Business with Russia is “technically not possible” after the Western sanctions, Taraba says. He notes that the SWIFT boycott has even hit banks in Cyprus, which had provided an avenue for money transfers from Russia to Europe in the wake of earlier restrictions that followed Russia’s 2014 annexation of Crimea. “Any financial transaction with Russia is just not possible now. We’ve never seen anything like this. It’s like trying to work with Iran.”

It’s a sudden about-face for a region that was experiencing a boom in production, both local and international. Under President Volodymyr Zelensky — himself a television producer and popular comedian — Ukraine has begun to open up to the global industry. In 2020, it introduced a 25 percent to 30 percent tax incentive for series or feature films that shoot in the country, making it competitive with incentives in neighboring countries like Hungary, Romania and Poland. Productions including HBO’s Chernobyl and Netflix’s The Last Mercenary shot in Ukraine, and Chinese sci-fi epic The Wandering Earth did VFX work there.

“Ukraine had really emerged as an attractive location, with a competitive incentive, top infrastructure and interesting unseen landscapes,” says Joseph Chianese, senior vp and practice leader at Entertainment Partners, a Los Angeles-based group that advises companies and state film offices on how to set up and structure tax incentives programs. “In a city like Kyiv, because of its history of Russian and Western architecture, you can double both Moscow and Paris.”

With the Ukrainian capital now a war zone, it is unclear when, or if, the local industry will be able to resume operations. It’s particularly ironic and bitter that, before the war, the Ukrainian and Russian entertainment industries were so closely entwined.

“The percentage of people in film and media in Russia with Ukrainian roots is extremely high. Likely much higher than that in other industries,” says Alexander van Dülmen, a German producer and distributor with more than a decade’s experience licensing and distributing films in the region, who published an open letter (in German) detailing the historical perspective of the conflict and the close ties between the two countries.
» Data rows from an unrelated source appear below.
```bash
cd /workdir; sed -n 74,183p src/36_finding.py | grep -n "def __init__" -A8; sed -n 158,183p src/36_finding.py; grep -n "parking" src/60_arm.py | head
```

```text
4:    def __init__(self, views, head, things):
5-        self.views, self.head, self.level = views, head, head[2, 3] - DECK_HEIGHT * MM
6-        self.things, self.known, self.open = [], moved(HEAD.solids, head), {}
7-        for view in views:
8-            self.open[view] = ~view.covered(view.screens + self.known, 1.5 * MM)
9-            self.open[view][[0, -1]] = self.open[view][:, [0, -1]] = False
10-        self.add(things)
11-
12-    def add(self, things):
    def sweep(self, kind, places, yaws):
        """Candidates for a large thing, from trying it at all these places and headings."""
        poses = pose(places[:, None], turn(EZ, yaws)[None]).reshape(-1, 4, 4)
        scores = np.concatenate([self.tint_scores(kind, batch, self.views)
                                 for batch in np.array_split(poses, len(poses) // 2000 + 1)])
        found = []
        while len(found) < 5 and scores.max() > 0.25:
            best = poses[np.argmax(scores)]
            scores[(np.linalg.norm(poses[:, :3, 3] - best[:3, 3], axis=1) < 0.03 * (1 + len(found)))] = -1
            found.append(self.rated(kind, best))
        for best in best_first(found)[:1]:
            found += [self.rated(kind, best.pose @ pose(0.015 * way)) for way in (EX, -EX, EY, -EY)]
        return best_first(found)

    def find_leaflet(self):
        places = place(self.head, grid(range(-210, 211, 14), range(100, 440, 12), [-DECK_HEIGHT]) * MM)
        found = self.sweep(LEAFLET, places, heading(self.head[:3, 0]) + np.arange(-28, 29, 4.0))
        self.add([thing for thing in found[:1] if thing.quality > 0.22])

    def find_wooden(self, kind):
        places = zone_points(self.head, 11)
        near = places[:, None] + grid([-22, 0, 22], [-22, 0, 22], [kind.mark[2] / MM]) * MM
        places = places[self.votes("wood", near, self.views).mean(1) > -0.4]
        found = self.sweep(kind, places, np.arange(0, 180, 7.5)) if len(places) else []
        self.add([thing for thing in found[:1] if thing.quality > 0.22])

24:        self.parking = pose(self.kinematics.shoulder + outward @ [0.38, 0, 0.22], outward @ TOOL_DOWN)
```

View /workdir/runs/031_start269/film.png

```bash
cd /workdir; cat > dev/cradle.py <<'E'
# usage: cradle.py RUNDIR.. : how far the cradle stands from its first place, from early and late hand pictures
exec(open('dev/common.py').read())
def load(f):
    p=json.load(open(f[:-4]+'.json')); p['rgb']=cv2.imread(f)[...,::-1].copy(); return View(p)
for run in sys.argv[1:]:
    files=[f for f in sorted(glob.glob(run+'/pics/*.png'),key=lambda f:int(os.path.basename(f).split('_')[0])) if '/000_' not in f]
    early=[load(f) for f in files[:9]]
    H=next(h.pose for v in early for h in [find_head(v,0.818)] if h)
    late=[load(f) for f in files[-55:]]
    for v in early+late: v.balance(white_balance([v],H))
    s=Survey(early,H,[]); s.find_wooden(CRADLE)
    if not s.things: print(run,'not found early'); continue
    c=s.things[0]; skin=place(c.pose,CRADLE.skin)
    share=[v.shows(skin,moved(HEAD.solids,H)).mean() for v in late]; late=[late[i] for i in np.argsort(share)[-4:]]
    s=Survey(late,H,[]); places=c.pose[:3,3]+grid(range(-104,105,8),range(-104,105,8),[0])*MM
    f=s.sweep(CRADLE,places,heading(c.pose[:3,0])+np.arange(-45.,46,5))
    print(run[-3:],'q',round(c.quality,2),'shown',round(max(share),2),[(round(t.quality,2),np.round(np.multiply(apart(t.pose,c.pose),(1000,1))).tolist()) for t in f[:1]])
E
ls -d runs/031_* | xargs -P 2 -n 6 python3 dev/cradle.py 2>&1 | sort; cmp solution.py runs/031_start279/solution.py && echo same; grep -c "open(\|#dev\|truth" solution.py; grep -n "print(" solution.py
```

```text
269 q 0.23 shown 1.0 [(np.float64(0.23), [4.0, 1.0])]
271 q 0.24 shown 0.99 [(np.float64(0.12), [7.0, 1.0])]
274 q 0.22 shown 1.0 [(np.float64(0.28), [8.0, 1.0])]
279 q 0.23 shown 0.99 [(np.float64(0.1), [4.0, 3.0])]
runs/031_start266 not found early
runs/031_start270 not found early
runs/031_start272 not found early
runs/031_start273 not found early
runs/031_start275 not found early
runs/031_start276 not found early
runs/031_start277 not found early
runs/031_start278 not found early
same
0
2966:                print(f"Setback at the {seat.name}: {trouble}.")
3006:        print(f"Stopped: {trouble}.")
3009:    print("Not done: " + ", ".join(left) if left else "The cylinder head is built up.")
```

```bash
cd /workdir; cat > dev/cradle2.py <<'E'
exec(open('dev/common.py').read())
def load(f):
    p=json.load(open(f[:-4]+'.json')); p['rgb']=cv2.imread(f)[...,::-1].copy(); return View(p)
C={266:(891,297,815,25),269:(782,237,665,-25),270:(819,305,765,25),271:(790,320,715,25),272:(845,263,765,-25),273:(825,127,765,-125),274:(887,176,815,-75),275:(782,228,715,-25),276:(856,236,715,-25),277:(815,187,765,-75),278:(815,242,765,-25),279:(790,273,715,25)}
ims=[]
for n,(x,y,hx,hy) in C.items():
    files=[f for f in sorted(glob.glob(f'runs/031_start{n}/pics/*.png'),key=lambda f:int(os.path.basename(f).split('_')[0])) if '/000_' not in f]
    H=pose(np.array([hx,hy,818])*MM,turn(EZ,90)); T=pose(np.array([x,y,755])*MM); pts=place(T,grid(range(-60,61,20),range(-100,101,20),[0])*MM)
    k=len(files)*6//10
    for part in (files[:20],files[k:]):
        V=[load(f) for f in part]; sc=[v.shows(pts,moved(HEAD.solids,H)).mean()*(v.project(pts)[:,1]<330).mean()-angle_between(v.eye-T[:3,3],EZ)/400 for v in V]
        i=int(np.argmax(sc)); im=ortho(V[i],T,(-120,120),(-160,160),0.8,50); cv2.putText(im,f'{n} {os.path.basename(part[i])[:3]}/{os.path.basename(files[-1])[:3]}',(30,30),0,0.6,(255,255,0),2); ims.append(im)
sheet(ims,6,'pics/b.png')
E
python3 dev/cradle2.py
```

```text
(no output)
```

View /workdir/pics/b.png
High-profile examples of Ukrainians in the Russian media industry include the two-time Oscar-nominated producer Alexander Rodnyansky (Leviathan, Loveless) and Vlad Riashyn, the founder of Moscow-based production giant Star Media: two Ukrainians who have been pivotal figures in building the Russian industry over the past two decades. “As a comedian, Zelensky was a bigger star in Russia than he was in Ukraine,” notes Taraba. “The two cultures were incredibly close.”

More broadly, there are fears that the current crisis could spread beyond Ukraine’s borders. The former Yugoslavia — the last European region to succumb to armed conflict, in the civil wars of the 1990s — could again prove a powder keg. Taraba notes, ominously, that Serbia, a Russian ally, remains the only European country that has not condemned Moscow’s invasion of Ukraine.

“Everyone is very worried, very concerned,” says Taraba, “but I still have hope. Because at some time the war will stop, and when it does, it will be us, the makers of arts and culture, that help to heal the wounds of war. It was like that after the Yugoslavian war and I’m sure it will happen here as well. You can’t turn off the music. You can’t kill film.”